Exonuclease resistant 18S and 25S ribosomal RNA components in yeast are possibly newly transcribed by RNA polymerase II
Abstract
Background: We’ve formerly reported 18S and 25S ribosomal RNA molecules in Candidiasis resistant against processive 5′ ? 3′ exonuclease, appearing as cells contacted stationary growth phase. Initial analysis pointed to extra phosphate(s) in their 5′- finish raising the chance that these were recently transcribed. Ideas set of additional experiments exploring this possibility and then try to establish which from the RNA polymerases might be transcribing them.

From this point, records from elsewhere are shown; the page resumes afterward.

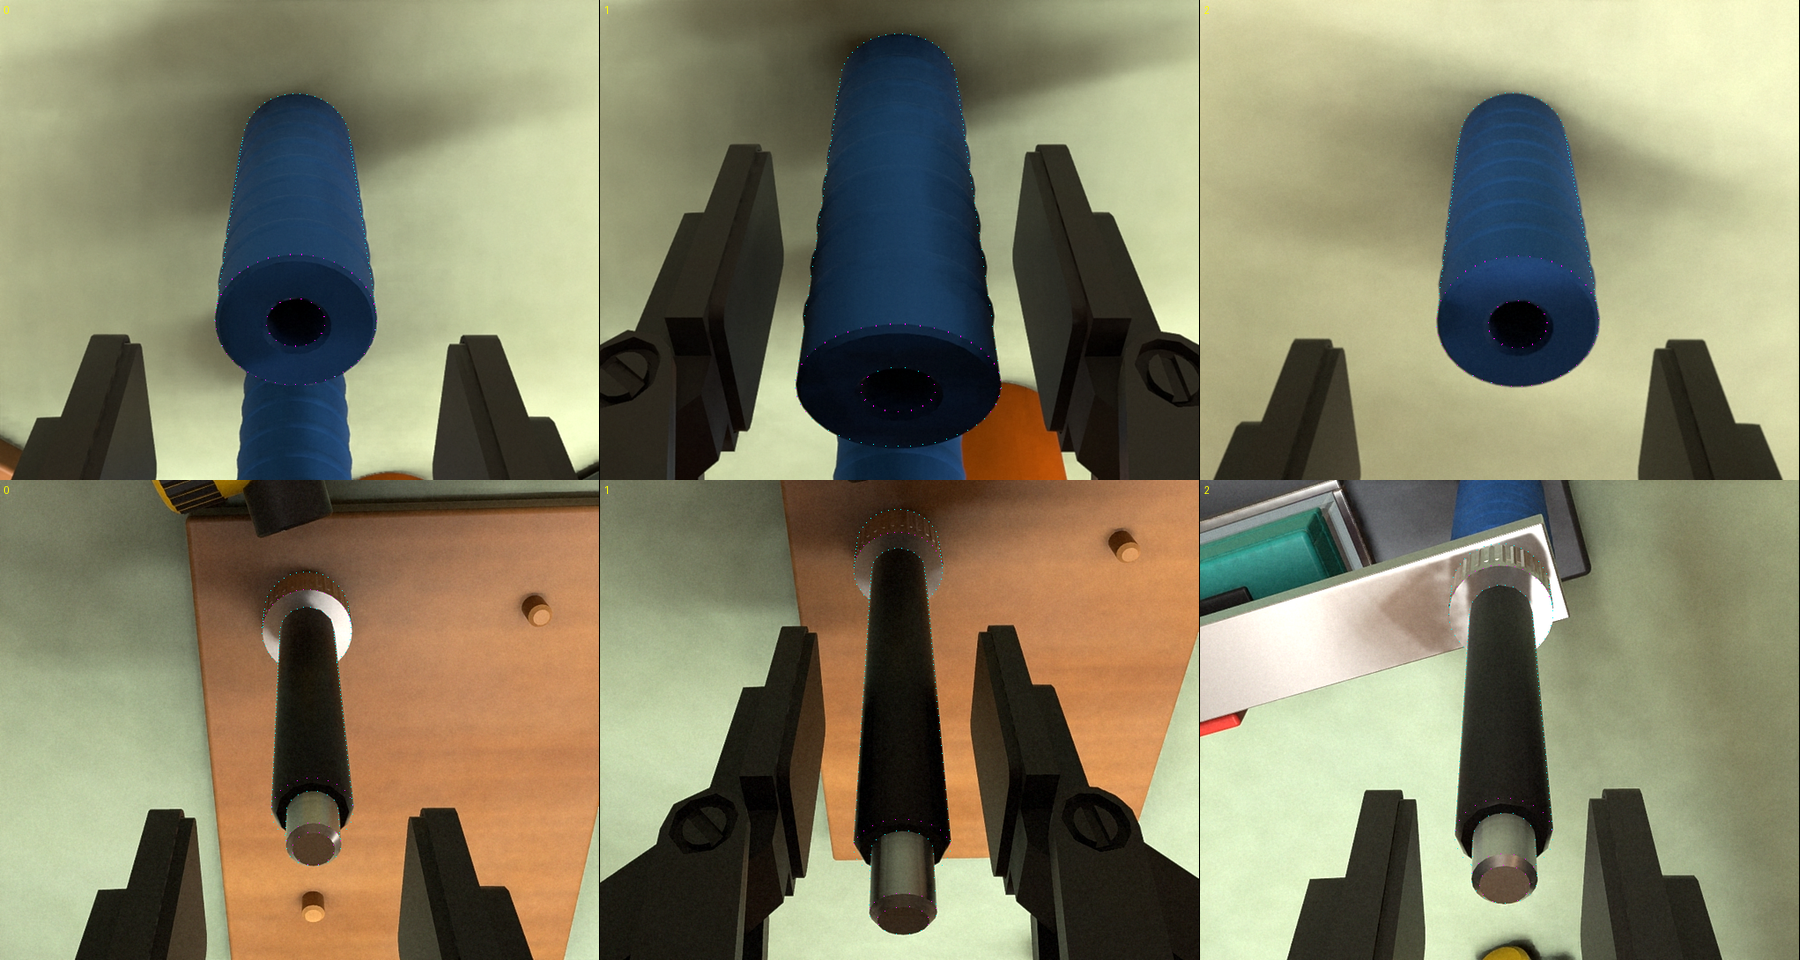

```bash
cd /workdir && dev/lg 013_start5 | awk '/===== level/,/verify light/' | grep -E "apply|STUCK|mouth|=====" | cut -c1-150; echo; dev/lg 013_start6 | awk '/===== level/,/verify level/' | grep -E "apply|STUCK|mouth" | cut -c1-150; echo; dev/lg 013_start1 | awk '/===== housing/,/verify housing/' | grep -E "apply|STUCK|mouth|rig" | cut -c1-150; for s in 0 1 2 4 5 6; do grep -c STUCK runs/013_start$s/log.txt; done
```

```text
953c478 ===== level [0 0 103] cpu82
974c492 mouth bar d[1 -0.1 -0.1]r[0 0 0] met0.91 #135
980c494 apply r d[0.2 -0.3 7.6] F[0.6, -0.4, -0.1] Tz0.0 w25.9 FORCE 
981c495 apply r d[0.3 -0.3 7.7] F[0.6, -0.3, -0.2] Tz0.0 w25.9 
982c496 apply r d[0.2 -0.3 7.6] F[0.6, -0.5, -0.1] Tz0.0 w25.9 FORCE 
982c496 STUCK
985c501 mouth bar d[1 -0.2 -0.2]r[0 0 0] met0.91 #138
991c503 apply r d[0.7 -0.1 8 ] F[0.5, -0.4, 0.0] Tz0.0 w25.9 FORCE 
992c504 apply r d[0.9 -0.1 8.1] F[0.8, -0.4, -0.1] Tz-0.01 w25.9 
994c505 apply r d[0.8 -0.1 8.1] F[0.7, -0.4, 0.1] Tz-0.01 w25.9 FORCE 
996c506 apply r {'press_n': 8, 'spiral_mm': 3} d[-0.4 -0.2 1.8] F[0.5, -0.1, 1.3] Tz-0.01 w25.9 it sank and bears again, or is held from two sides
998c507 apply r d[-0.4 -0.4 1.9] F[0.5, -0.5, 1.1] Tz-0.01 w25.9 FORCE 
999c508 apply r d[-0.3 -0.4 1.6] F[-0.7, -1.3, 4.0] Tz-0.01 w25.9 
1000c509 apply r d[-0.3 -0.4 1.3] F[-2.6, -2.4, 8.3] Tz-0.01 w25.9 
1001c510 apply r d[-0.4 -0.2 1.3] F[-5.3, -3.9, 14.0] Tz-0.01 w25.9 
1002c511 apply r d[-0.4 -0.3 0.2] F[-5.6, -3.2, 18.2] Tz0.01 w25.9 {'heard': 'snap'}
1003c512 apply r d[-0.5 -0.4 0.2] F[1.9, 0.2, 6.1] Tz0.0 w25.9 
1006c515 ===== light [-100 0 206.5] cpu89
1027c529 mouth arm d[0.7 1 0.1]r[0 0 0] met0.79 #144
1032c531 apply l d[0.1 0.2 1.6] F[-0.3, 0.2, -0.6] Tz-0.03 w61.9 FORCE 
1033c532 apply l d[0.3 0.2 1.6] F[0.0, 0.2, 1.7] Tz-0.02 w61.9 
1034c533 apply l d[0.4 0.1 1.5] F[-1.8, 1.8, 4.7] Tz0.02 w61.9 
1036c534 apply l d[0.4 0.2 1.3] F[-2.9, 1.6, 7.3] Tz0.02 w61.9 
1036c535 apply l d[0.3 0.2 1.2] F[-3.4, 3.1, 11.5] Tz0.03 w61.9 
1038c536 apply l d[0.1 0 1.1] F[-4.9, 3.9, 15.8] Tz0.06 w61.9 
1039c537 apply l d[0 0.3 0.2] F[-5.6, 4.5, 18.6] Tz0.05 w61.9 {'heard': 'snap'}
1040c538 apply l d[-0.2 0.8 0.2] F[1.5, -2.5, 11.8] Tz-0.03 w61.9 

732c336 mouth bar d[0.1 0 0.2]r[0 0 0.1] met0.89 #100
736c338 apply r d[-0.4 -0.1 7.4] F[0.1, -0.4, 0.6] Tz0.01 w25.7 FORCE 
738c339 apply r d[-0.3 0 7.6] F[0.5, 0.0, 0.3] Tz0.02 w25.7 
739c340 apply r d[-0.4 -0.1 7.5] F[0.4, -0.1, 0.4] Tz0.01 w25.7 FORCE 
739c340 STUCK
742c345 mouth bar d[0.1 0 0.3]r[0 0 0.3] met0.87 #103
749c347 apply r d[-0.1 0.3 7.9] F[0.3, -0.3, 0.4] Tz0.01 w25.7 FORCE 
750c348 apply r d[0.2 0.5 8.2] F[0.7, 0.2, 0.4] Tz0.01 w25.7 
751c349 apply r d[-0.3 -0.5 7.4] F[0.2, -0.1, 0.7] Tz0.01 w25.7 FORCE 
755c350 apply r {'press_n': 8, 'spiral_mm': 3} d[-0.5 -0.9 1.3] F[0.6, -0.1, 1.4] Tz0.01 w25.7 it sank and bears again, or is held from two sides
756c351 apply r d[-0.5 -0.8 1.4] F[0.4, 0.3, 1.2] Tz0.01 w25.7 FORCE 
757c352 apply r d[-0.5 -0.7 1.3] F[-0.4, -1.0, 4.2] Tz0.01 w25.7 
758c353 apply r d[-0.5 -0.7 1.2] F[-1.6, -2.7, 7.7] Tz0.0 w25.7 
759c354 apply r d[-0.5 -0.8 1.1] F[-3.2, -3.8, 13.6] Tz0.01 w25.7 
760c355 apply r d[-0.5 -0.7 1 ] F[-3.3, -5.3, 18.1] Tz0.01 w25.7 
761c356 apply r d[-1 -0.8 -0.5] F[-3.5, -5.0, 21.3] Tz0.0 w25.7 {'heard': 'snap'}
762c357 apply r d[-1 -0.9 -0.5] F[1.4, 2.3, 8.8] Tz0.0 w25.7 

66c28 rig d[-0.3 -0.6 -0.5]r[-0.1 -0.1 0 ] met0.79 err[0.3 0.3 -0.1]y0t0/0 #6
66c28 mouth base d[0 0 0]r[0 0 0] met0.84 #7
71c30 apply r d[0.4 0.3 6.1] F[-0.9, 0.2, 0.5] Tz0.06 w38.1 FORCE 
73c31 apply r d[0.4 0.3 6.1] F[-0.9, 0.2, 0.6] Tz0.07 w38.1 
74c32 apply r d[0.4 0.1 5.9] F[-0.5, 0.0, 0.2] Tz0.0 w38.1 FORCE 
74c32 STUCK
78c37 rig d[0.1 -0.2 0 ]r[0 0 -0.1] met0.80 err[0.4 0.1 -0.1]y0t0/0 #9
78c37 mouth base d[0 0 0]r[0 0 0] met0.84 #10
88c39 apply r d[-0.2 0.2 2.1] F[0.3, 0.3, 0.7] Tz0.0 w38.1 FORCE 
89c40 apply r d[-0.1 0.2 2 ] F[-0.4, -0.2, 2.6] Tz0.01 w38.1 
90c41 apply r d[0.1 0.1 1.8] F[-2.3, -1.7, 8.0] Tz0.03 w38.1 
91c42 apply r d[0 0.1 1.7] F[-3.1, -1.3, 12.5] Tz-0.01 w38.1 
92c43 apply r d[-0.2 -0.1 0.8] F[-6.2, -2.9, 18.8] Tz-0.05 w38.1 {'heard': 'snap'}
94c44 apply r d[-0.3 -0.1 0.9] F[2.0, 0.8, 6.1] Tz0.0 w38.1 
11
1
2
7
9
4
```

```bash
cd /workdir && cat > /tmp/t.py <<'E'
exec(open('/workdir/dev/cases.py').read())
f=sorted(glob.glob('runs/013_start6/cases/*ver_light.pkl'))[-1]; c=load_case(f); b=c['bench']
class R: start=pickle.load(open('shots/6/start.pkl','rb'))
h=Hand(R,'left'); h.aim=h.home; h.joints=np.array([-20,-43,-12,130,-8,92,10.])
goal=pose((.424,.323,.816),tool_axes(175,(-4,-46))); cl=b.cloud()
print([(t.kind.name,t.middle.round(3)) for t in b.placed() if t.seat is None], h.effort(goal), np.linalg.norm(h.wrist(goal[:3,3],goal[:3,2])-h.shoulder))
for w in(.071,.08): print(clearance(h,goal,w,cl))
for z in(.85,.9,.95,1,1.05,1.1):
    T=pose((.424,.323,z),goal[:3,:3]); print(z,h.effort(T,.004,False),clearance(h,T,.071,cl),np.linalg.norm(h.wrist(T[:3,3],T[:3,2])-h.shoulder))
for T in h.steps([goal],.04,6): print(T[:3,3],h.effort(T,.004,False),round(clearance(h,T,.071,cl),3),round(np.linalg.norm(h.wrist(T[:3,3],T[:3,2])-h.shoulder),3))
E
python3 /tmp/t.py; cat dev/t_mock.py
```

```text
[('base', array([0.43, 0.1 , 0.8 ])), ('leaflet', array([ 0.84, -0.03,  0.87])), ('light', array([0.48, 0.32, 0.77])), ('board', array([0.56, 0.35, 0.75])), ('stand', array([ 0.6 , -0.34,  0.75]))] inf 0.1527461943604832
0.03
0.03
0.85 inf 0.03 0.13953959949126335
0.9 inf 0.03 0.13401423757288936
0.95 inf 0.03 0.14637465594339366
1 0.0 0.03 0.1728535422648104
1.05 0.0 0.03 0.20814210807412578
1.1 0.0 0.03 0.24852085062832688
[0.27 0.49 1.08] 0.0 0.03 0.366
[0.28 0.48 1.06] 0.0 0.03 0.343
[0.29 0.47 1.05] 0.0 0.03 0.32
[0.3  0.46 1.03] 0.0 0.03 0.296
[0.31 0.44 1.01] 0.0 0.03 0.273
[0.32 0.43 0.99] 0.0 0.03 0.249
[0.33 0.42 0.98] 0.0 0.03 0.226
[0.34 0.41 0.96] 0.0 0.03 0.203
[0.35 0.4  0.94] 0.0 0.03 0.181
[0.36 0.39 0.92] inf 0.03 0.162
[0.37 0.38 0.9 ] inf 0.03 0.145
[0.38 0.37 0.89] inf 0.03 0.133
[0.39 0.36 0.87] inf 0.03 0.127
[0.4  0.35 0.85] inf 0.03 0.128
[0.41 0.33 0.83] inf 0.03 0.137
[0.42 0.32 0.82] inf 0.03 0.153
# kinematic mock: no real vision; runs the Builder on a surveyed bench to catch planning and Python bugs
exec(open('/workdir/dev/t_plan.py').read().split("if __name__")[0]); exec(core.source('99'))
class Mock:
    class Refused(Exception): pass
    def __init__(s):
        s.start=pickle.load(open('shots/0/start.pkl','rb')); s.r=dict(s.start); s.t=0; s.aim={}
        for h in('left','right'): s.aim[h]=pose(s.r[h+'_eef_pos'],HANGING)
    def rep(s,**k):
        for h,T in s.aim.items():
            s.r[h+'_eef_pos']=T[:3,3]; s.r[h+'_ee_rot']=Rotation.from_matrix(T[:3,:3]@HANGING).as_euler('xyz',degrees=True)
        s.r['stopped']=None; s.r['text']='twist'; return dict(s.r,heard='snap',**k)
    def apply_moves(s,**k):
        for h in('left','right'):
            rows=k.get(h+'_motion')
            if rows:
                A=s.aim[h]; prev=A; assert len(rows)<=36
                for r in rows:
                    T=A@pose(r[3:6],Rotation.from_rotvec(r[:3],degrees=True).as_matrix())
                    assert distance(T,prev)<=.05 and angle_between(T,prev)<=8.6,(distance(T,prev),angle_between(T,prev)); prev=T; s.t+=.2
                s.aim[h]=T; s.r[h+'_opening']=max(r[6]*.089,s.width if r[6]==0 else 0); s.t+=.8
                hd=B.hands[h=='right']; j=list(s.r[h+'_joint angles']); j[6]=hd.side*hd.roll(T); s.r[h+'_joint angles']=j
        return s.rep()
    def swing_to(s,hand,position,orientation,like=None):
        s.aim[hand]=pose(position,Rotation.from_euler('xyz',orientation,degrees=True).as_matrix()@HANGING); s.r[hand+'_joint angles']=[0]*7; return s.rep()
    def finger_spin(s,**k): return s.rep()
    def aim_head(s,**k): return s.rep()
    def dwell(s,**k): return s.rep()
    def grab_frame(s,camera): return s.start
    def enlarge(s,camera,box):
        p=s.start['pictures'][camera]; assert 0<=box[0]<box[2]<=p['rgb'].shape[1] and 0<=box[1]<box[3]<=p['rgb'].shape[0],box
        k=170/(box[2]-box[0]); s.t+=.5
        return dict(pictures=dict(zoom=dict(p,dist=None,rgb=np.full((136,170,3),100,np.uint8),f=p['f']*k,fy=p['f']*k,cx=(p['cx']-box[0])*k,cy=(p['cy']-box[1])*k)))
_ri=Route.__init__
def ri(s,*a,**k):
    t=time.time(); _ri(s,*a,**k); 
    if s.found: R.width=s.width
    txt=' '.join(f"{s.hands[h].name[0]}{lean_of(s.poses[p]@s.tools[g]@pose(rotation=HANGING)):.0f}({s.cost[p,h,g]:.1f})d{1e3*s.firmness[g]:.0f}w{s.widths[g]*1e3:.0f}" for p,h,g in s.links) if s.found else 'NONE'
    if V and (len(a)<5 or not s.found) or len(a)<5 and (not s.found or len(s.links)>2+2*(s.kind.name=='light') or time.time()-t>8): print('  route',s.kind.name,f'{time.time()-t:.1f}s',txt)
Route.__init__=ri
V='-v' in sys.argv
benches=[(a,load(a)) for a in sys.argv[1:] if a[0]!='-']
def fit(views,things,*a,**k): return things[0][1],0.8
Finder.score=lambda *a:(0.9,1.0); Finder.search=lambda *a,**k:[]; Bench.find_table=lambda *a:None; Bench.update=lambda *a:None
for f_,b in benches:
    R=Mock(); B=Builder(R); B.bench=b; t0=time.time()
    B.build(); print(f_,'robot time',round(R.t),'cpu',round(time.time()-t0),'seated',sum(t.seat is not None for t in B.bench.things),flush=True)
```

Results: Oligo-ligation and primer extension again demonstrated the existence of extra phosphate in the 5′-finish from the reported processing sites for 18S and 25S ribosomal RNA components. Inhibition of Pol I with BMH-21 elevated the existence of the molecules. Quantitation by having an Agilent Bioanalyzer demonstrated that resistant 18S and 25S molecules are mainly created within the nucleus. Having an RNA cap specific antibody, an indication might be detected on these molecules via immunoblotting such signal might be eliminated by decapping reaction. Both cap specific antibody and eIF4E cap-binding protein, elevated fold enrichment upon quantitative amplification. Antibodies specific for that RNA Polymerase II c-terminal domain and TFIIB initiator factor demonstrated the existence of Pol II on DNA sequences for 18S and 25S molecules in chromatin precipitation and qPCR assays. Rapamycin inhibition of TOR complex also led to a rise of resistant 18S and 25S molecules.
Conclusions: These data raise the potential of a job for RNA Polymerase II in producing 18S and 25S molecules and indicate that efforts for additional direct proof might be useful. If for sure proven BMH-21 it’ll establish yet another role for RNA Polymerase II in ribosomal production.